Today’s monthly figures for May show GDP is still down 25 per cent since the start of the year, with only a slight rebound in May of 1.8 per cent, undermining any notion that a “V-shaped” economic recovery from the pandemic is inevitable.
An industry perspective
Looking at contributions to the slight gains in May, construction and production both saw growth between April and May (8 and 6 per cent respectively), with manufacturing growth of 8.4 per cent driving production. However, all still remain far below pre-lockdown levels, with construction 38.8 per cent below February 2020 and production and manufacturing down 19 and 22 per cent respectively since February.
Services saw a more beleaguered performance, with growth into May of only 0.9 per cent following a decline of 18.9 per cent in April and 7.5 per cent in March. This is particularly worrying given that services account for 80 per cent of the economy.
We already knew service sector gains were driven by wholesale and retail, which saw 12.9 per cent growth owing to the re-starting of trade as lockdown restrictions lifted and a record proportions of retail sales took place online.
But these gains were largely offset by little or negative growth in other service industries. As the chart below shows, following unprecedented falls in March and April (yellow and purple), many service industries continued to struggle into May (pink). Information and communication services and professional, scientific and technical activities acted as a particular drag on any gains into May.
Mass unemployment is the biggest threat facing the UK
The fall in GDP over recent months is unprecedented, but not surprising. Shutting down large parts of the economy was always going to see a sharp reduction in GDP.
What is vital now as lockdown eases, is targeted support to struggling sectors, backed up by a real plan for a green economic recovery and driven by the creation of decent jobs and investment in vital services and infrastructure. TUC research suggests that investment could create 1.24 million jobs in the next two years. Without it, the UK is facing a crisis of mass unemployment not seen since the 1980s.
Forecasts suggest unemployment could reach 4 million (11.7 per cent) without decisive, strategic action to protect industries and create decent jobs. We know many people have already lost their job or seen a drop in income – universal credit applications have soared, with over 3 million declarations between March and June.
More needed in the wake of the summer statement
As we have previously argued, the chancellor’s Summer Statement, including a job retention bonus of £1000 per worker, falls far short of what is required to help businesses and workers survive this crisis.
In the same week as the chancellor announced the ‘Eat Out to Help Out’ incentive, the ONS released the latest results from its Coronavirus and Social Impacts on Great Britain survey, which showed that 6 in 10 adults would feel uncomfortable or very uncomfortable with sitting in and eating at a restaurant. This begs the question whether the voucher scheme can really be effective in supporting the food and hospitality industries which have seen some of the highest rates of furlough throughout this crisis.

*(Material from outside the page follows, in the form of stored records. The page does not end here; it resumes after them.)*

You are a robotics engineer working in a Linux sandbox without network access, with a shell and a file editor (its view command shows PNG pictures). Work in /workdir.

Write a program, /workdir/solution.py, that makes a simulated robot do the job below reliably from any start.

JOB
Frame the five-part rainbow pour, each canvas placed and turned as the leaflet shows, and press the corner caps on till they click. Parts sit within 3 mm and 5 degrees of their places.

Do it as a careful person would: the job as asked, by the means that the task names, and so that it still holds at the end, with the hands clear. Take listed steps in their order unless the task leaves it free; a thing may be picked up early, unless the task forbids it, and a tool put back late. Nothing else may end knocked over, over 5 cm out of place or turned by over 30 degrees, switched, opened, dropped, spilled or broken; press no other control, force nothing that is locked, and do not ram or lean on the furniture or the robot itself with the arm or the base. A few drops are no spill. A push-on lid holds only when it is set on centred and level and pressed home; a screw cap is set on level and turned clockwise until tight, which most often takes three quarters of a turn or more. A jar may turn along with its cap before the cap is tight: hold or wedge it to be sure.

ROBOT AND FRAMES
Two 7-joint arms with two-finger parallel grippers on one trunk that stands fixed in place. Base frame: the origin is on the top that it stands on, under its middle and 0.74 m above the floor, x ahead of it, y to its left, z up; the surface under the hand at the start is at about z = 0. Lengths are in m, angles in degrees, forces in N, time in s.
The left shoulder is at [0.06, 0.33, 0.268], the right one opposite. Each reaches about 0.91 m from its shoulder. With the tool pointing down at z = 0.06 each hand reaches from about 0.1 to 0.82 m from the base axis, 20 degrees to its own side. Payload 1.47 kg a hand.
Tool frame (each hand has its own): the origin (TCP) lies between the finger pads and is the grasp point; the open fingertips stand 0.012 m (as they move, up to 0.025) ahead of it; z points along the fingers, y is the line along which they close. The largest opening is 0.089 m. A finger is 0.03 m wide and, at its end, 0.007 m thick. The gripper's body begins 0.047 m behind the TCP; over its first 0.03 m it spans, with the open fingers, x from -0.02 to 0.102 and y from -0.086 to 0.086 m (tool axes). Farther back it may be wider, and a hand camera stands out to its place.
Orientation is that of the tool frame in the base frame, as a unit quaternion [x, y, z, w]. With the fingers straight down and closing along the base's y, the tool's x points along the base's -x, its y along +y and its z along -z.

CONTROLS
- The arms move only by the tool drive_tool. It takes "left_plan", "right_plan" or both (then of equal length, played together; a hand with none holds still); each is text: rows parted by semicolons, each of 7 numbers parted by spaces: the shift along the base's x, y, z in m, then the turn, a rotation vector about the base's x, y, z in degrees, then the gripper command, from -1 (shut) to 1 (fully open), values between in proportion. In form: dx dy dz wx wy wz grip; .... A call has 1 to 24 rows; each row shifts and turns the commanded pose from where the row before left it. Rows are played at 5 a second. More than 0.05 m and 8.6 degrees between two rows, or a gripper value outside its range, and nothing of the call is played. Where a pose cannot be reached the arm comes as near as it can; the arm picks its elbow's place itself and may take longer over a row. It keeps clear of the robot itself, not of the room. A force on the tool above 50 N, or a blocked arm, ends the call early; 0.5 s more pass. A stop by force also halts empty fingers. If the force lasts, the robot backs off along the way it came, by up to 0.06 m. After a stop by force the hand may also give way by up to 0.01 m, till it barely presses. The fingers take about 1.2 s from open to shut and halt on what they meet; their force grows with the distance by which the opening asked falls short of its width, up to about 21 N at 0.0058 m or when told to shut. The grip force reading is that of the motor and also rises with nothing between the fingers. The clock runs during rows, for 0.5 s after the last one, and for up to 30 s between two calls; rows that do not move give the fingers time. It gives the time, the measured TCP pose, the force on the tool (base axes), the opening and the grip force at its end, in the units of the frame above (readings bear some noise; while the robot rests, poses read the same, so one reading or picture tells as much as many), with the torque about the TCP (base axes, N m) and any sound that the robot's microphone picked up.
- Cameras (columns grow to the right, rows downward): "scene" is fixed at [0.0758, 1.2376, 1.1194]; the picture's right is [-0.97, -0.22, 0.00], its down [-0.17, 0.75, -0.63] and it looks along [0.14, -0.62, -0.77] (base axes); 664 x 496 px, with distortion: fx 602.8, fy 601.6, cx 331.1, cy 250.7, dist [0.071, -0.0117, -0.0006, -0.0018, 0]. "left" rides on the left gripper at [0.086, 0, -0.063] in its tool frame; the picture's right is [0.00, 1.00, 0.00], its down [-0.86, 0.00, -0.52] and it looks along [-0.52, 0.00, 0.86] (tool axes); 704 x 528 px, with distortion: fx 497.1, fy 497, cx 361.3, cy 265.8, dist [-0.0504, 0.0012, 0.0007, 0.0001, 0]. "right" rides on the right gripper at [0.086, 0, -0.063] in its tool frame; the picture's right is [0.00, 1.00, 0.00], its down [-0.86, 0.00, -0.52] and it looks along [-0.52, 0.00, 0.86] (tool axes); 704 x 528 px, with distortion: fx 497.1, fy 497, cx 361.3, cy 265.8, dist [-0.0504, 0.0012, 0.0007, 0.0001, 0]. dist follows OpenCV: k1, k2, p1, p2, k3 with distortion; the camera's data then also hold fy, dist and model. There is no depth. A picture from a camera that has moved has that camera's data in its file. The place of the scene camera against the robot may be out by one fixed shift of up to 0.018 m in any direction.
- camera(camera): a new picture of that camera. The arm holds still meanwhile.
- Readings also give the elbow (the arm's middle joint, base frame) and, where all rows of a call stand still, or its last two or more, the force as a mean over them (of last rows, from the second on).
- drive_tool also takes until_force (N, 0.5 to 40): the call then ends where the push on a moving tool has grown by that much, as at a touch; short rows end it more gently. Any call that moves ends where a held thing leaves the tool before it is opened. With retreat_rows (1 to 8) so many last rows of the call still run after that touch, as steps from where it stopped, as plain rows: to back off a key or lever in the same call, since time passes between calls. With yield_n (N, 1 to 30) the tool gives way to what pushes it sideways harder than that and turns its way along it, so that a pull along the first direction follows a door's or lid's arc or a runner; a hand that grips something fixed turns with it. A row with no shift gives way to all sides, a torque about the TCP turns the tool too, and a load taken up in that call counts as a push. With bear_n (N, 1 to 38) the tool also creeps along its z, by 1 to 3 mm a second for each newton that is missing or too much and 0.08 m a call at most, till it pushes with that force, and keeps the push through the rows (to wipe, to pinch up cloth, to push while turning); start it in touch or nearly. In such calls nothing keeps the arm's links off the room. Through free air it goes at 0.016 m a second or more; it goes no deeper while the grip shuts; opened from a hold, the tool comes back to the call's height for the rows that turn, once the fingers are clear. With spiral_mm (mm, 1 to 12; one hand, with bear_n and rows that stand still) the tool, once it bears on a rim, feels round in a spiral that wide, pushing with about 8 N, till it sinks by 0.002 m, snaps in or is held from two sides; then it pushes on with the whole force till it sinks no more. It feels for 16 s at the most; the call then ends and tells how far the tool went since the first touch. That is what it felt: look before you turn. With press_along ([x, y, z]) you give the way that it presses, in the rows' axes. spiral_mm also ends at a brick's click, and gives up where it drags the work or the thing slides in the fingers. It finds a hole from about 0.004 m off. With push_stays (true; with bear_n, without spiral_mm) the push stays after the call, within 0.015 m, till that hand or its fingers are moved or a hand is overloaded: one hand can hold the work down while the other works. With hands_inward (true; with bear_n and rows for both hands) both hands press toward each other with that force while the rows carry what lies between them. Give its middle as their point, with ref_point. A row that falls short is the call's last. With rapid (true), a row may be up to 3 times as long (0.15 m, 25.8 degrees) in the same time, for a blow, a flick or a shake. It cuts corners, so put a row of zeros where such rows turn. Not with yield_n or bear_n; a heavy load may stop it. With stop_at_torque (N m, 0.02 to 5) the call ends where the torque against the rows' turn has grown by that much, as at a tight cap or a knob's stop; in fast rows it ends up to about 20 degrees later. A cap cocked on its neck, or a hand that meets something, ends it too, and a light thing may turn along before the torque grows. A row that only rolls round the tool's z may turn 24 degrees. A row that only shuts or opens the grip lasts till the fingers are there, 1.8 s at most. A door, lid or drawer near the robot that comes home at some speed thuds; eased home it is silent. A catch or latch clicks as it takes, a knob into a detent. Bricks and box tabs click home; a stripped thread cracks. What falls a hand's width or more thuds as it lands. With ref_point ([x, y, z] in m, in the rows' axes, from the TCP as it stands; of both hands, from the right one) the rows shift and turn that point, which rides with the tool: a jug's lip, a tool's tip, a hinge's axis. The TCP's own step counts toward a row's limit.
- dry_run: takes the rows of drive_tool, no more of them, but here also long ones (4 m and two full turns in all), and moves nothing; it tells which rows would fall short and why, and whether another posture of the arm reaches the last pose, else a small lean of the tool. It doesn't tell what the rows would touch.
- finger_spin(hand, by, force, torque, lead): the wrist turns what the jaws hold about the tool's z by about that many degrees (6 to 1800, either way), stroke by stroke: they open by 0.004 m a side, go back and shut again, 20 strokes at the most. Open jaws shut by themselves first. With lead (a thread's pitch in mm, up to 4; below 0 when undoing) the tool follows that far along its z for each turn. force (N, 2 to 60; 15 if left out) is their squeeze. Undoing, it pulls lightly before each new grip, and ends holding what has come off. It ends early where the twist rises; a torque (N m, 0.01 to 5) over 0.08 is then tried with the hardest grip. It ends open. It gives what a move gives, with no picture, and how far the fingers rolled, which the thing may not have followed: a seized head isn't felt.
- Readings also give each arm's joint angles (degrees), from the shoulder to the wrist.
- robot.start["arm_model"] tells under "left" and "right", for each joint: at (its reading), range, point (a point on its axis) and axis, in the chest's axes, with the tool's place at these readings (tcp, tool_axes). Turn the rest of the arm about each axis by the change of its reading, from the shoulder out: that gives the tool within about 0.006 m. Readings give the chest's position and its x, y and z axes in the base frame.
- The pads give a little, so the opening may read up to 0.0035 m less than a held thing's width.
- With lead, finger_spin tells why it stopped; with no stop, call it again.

Missing from the statement was any mention of extending or targeting support for self-employed people working in sectors that are unlikely to re-open in the coming weeks and months, or for the child care sector, without which many working families, and particularly women, will struggle to return to work. There was no plan for extra investment in public services, no plan to fill the 200,000 NHS and social care vacancies, and nothing on improving Statutory Sick Pay to enable workers to isolate should they need to.
A budget is due in the autumn but the constant stream of grim job loss announcements, from large manufacturers such as Air Bus and Jaguar Land Rover to well-known high street brands like Boots and John Lewis, is a daily reminder of the speed and scale at which the jobs crisis is unfolding. The day after the chancellor’s summer statement, 10,000 job losses were announced in just one morning.
Autumn may be too late. The government must step in now to save and create jobs and help us work our way out of recession. We must create jobs by investing in public services, new homes, childcare, faster broadband, better transport and green tech - giving sector-specific support to those hardest hit by the virus. The economic shock of the pandemic was inevitable, the long-term damage to the economy and working people’s lives does not have to be.